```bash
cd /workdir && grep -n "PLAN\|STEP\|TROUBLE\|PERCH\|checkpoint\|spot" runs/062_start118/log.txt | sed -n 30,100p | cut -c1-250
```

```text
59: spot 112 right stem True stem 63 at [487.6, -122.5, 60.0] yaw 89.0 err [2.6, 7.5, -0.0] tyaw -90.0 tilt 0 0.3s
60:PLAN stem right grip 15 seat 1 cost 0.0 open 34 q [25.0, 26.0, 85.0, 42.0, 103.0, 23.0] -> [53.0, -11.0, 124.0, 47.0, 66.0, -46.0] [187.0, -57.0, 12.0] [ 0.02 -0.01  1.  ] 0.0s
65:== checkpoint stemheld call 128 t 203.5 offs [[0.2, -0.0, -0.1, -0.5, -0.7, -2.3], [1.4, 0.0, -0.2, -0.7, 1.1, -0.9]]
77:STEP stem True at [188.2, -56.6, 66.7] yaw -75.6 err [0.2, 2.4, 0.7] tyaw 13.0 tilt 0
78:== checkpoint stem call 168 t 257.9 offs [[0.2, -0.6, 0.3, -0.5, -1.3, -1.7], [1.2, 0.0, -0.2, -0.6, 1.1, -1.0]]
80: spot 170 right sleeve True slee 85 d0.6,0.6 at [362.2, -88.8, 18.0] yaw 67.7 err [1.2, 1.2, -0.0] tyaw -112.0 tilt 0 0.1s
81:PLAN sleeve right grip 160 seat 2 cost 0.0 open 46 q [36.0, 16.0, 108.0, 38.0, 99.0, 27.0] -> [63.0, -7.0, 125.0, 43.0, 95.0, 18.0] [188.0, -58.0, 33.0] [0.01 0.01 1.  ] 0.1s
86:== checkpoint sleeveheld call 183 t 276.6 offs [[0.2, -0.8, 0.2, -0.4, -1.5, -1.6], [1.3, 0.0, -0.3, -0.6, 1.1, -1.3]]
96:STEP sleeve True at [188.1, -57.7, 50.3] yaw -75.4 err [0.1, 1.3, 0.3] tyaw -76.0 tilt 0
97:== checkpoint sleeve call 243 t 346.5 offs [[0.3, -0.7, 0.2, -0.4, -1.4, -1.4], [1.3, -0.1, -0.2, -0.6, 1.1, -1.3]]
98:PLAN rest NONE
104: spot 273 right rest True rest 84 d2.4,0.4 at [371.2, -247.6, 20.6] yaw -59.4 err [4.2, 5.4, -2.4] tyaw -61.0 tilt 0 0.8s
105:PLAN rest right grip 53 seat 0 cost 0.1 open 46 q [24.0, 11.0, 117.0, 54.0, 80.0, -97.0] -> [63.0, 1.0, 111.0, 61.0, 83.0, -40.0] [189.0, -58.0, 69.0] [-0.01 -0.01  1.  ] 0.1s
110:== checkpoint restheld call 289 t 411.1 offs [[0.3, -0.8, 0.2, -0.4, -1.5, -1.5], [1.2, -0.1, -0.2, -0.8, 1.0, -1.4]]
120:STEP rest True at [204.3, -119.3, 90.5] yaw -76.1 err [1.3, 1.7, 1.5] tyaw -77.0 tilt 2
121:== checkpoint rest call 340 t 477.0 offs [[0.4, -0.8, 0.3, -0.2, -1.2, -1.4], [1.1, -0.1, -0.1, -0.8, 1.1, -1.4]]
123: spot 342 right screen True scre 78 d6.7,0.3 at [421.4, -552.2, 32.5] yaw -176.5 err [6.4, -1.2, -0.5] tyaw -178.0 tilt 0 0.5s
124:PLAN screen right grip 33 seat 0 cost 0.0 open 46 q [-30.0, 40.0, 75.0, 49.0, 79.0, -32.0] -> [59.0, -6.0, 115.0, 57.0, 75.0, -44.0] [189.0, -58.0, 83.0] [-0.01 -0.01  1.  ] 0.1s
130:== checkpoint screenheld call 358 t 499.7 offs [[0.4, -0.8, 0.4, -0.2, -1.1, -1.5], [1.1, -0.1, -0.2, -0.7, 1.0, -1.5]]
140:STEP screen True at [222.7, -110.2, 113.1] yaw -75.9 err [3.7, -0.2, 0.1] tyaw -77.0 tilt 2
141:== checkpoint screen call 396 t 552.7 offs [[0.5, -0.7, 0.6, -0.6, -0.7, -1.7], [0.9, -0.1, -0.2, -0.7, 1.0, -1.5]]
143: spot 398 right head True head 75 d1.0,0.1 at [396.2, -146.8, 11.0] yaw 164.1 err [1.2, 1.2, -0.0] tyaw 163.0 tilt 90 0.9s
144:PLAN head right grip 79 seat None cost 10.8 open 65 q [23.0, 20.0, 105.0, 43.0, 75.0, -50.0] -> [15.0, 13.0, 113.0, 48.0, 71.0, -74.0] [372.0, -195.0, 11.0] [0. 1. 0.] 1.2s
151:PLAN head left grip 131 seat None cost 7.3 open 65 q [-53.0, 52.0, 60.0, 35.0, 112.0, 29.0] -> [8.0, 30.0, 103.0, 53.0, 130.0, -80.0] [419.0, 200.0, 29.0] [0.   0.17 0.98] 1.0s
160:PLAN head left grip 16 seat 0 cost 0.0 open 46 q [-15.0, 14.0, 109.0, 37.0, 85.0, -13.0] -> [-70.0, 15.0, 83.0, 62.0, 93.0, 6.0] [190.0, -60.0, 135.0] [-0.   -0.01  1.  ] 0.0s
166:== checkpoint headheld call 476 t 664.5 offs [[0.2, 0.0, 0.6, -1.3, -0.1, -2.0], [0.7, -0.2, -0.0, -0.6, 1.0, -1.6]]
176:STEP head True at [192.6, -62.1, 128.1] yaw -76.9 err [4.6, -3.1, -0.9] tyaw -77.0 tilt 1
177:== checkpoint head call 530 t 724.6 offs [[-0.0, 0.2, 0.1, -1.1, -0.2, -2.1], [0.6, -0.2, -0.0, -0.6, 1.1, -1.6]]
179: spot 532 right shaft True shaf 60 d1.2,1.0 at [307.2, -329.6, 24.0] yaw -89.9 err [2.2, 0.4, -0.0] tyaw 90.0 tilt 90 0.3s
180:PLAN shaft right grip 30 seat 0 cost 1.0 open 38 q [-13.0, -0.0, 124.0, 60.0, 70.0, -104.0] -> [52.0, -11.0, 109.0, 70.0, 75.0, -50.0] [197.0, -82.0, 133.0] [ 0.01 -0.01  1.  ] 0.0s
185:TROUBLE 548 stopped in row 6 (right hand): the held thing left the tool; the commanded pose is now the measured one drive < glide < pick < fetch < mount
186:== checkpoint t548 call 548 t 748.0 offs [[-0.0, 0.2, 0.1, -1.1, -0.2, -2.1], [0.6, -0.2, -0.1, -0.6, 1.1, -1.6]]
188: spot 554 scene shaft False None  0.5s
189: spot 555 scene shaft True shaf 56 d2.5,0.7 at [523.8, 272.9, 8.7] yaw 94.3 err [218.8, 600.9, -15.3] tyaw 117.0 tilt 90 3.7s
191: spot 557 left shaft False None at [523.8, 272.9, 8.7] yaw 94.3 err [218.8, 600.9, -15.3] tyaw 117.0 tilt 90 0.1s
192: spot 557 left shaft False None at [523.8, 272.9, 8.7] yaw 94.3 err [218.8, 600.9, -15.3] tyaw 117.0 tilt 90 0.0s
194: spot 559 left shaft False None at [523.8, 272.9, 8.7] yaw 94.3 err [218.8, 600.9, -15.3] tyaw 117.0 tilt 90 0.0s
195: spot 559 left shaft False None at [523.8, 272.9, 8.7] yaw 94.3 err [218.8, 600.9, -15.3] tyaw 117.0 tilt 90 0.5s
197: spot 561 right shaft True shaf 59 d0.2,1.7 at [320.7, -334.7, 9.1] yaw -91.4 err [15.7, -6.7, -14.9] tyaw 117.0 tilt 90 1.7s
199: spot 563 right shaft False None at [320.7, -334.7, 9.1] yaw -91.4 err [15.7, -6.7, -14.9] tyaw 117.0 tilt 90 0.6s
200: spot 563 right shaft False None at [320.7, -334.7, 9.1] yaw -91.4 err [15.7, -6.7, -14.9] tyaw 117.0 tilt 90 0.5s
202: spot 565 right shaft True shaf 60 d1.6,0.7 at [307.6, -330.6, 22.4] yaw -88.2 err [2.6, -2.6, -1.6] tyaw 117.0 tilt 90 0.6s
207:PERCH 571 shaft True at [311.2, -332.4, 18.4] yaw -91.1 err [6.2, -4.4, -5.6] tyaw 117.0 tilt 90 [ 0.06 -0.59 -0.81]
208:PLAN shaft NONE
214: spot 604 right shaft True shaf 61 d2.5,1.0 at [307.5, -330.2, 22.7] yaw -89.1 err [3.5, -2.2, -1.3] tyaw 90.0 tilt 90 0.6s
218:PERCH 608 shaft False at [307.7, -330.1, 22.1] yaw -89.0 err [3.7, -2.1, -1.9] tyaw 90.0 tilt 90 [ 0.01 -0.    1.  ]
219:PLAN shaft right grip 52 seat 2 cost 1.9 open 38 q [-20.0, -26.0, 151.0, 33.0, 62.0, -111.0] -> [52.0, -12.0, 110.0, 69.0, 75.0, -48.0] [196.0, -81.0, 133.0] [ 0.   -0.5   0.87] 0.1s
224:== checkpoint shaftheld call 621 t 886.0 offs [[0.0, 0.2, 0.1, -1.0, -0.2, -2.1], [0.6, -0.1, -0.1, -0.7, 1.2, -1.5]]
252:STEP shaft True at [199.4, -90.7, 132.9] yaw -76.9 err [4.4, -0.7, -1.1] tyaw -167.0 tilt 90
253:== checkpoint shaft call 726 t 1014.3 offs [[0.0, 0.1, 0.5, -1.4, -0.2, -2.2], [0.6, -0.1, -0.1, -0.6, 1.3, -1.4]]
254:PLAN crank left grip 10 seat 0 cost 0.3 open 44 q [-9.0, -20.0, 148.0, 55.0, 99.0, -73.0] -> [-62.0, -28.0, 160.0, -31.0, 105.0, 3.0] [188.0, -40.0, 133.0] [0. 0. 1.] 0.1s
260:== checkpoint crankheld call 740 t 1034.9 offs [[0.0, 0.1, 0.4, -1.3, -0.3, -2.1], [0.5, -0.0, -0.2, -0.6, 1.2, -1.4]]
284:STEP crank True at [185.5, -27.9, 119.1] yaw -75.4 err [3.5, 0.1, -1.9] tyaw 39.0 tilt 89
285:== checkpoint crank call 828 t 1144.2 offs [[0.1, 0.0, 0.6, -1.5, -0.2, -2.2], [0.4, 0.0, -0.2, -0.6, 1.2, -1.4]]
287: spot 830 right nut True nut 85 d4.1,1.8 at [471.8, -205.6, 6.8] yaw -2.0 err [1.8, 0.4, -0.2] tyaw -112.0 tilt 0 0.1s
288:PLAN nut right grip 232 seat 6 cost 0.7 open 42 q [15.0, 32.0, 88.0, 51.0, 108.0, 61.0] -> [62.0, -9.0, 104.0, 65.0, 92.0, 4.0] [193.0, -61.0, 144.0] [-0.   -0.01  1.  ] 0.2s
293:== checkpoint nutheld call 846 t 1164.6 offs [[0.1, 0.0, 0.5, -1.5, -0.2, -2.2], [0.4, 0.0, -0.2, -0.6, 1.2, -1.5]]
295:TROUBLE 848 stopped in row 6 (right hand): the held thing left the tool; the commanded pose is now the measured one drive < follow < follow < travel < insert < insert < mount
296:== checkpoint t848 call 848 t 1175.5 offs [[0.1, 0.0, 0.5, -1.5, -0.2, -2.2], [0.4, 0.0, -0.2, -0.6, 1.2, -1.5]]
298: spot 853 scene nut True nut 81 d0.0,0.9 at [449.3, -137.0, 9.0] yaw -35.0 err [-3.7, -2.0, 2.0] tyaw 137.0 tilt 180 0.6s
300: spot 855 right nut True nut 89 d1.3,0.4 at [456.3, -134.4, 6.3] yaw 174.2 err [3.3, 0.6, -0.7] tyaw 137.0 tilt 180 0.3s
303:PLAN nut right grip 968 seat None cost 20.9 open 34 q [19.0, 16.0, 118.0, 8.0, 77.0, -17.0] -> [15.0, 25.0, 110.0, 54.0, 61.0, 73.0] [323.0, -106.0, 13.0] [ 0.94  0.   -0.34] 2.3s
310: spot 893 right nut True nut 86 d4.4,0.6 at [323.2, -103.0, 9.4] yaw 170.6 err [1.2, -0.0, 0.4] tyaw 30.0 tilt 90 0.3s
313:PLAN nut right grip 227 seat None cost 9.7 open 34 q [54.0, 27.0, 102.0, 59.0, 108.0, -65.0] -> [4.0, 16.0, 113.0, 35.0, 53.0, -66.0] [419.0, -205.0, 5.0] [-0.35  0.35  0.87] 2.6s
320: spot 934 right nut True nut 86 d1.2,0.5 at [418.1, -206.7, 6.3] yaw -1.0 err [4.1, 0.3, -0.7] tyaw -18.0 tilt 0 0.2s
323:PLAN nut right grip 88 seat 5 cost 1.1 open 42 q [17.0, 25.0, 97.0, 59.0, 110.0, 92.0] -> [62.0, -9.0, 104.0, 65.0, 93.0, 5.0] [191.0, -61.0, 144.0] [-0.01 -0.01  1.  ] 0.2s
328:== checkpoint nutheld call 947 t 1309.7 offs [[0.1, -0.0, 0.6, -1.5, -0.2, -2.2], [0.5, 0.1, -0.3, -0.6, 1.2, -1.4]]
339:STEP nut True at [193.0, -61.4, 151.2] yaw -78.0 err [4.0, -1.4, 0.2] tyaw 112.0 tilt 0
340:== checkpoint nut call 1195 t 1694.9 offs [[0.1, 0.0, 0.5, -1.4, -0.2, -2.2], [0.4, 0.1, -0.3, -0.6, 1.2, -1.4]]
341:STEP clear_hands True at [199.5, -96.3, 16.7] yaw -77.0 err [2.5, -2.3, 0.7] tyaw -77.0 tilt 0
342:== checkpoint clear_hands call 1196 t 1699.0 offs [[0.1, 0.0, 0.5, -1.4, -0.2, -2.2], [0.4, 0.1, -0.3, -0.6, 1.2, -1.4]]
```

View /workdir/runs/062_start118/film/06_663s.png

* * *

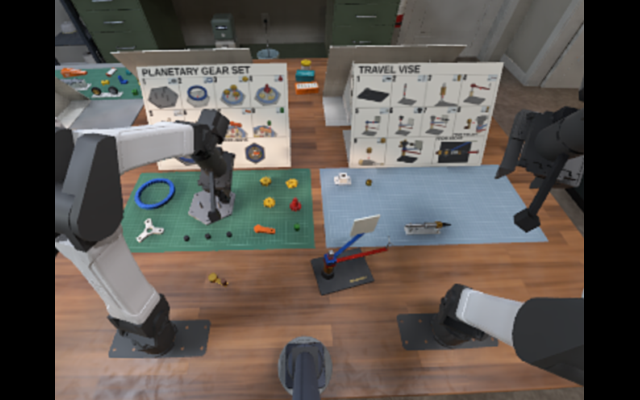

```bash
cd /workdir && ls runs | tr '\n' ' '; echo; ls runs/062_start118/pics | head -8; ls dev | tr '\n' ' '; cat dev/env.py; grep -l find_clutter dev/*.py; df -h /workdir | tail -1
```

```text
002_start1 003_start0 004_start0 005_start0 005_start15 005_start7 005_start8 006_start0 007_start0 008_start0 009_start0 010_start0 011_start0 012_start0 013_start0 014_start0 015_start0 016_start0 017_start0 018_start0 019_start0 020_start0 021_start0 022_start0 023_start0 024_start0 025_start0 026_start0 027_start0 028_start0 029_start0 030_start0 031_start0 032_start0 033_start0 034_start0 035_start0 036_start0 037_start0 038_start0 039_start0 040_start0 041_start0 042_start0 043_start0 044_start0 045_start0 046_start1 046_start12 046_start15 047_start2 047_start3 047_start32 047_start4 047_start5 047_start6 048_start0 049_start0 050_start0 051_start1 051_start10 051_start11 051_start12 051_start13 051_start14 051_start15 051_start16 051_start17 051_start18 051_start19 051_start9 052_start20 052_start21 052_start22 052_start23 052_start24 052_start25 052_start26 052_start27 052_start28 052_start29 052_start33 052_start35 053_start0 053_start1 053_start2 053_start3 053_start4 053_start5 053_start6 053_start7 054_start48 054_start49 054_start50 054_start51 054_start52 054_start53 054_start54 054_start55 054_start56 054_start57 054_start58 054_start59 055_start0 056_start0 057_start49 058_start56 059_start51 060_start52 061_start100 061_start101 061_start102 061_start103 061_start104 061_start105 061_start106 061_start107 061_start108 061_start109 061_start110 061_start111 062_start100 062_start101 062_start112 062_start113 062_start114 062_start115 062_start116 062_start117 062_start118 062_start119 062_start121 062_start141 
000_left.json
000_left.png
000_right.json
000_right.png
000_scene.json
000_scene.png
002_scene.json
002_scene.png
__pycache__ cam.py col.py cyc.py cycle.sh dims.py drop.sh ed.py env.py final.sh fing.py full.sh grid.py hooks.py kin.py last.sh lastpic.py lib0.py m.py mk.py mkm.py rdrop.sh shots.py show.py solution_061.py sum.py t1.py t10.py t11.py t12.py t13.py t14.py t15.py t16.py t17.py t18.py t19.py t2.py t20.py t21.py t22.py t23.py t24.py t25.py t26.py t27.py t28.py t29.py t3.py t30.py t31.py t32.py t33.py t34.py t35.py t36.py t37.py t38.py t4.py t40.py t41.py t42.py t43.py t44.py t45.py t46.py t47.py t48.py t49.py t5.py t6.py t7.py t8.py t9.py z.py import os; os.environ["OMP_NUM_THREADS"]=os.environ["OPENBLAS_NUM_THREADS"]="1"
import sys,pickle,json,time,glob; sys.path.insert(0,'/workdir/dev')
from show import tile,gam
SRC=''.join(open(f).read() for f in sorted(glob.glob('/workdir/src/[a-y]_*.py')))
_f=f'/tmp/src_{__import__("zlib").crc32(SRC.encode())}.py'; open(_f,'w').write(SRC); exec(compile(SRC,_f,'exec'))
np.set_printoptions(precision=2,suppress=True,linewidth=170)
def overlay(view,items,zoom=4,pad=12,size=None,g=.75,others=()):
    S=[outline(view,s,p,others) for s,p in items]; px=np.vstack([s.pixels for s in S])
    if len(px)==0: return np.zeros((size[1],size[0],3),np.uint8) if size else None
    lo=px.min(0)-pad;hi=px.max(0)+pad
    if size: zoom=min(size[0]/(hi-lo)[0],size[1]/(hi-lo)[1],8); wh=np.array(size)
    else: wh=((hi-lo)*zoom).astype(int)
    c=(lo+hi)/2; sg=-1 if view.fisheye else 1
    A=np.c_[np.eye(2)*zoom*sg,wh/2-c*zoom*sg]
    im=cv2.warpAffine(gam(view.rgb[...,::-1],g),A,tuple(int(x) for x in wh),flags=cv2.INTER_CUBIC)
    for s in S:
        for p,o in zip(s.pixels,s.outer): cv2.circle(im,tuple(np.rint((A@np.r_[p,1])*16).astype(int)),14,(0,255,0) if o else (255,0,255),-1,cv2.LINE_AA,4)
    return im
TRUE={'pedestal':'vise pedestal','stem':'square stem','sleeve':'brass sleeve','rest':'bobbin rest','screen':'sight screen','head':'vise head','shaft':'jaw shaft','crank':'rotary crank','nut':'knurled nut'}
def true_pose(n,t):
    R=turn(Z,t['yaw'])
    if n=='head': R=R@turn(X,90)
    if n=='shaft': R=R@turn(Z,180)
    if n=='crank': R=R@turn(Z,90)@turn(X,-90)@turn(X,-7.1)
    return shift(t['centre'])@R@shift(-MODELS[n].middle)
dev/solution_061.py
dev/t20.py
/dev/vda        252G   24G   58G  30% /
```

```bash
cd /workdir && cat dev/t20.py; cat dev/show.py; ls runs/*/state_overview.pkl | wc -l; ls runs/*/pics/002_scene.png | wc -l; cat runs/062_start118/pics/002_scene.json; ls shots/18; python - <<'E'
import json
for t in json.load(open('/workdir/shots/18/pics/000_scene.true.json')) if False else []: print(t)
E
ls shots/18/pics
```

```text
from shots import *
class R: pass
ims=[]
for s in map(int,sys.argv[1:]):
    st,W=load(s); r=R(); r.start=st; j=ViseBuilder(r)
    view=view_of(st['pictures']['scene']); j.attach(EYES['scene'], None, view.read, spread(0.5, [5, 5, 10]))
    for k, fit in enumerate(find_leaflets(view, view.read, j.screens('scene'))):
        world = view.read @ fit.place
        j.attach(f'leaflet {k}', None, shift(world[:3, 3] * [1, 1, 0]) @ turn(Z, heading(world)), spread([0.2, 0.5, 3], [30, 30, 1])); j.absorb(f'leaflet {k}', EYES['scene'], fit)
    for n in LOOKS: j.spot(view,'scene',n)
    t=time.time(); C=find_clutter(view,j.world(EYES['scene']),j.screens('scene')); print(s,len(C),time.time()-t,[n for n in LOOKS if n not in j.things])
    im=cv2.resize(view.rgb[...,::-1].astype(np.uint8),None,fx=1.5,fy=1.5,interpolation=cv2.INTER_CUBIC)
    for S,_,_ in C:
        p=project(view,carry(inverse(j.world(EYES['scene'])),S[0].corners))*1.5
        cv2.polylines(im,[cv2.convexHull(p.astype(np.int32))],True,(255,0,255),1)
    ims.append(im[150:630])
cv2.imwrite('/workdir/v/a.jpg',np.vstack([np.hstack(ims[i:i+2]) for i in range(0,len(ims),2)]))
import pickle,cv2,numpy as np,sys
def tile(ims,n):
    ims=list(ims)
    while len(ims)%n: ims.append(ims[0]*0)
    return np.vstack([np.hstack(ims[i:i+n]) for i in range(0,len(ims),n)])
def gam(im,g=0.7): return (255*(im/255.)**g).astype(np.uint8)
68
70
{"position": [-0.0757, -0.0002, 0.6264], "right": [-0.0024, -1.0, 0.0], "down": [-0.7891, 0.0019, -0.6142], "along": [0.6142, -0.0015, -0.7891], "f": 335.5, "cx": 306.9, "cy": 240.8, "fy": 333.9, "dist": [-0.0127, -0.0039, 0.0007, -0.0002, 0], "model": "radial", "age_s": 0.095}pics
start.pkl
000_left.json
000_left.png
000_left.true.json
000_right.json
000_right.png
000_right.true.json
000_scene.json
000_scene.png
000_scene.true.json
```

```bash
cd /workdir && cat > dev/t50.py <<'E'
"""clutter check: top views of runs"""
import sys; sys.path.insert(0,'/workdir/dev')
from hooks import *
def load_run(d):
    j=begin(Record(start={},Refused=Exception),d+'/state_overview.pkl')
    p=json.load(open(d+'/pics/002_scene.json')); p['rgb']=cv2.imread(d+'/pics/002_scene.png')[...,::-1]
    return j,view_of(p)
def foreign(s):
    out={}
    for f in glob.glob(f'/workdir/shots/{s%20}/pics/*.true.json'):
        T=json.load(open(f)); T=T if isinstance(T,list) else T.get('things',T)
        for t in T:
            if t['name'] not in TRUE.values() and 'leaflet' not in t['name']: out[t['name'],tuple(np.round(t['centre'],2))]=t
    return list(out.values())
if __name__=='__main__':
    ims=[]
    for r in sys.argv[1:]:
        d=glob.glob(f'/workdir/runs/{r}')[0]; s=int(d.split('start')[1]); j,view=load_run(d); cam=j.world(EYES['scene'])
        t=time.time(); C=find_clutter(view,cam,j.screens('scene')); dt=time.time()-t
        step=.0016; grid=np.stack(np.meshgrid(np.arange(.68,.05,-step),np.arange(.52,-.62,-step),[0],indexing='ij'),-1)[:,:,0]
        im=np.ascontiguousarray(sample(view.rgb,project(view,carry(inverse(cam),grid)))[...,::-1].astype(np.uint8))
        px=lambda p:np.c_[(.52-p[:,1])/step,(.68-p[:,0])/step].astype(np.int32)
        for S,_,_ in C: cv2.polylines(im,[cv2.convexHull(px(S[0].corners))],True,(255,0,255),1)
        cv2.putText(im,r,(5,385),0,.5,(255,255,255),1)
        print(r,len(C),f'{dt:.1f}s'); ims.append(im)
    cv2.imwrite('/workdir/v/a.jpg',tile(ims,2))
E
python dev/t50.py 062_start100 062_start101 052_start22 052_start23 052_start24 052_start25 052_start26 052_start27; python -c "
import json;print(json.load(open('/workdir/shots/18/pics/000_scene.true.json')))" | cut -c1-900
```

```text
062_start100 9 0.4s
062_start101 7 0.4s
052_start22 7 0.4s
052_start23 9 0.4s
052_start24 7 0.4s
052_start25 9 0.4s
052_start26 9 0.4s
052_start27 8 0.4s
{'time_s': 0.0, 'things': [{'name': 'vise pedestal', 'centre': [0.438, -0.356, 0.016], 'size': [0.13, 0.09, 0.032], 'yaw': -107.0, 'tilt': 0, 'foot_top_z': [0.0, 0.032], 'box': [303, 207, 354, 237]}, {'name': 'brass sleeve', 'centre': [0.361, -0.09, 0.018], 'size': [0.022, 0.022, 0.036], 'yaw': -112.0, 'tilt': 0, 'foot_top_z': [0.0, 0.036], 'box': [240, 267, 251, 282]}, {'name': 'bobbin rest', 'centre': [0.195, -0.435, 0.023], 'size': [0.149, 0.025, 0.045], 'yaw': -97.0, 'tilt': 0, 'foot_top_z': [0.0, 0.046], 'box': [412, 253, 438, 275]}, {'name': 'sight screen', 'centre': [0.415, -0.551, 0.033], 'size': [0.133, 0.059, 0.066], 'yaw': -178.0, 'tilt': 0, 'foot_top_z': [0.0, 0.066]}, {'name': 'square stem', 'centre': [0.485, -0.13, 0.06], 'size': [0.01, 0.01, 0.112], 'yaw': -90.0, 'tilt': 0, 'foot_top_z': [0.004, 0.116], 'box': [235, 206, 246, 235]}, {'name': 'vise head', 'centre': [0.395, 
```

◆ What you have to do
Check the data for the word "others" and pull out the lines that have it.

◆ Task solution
def overlay(view,items,zoom=4,pad=12,size=None,g=.75,others=()):
    S=[outline(view,s,p,others) for s,p in items]; px=np.vstack([s.pixels for s in S])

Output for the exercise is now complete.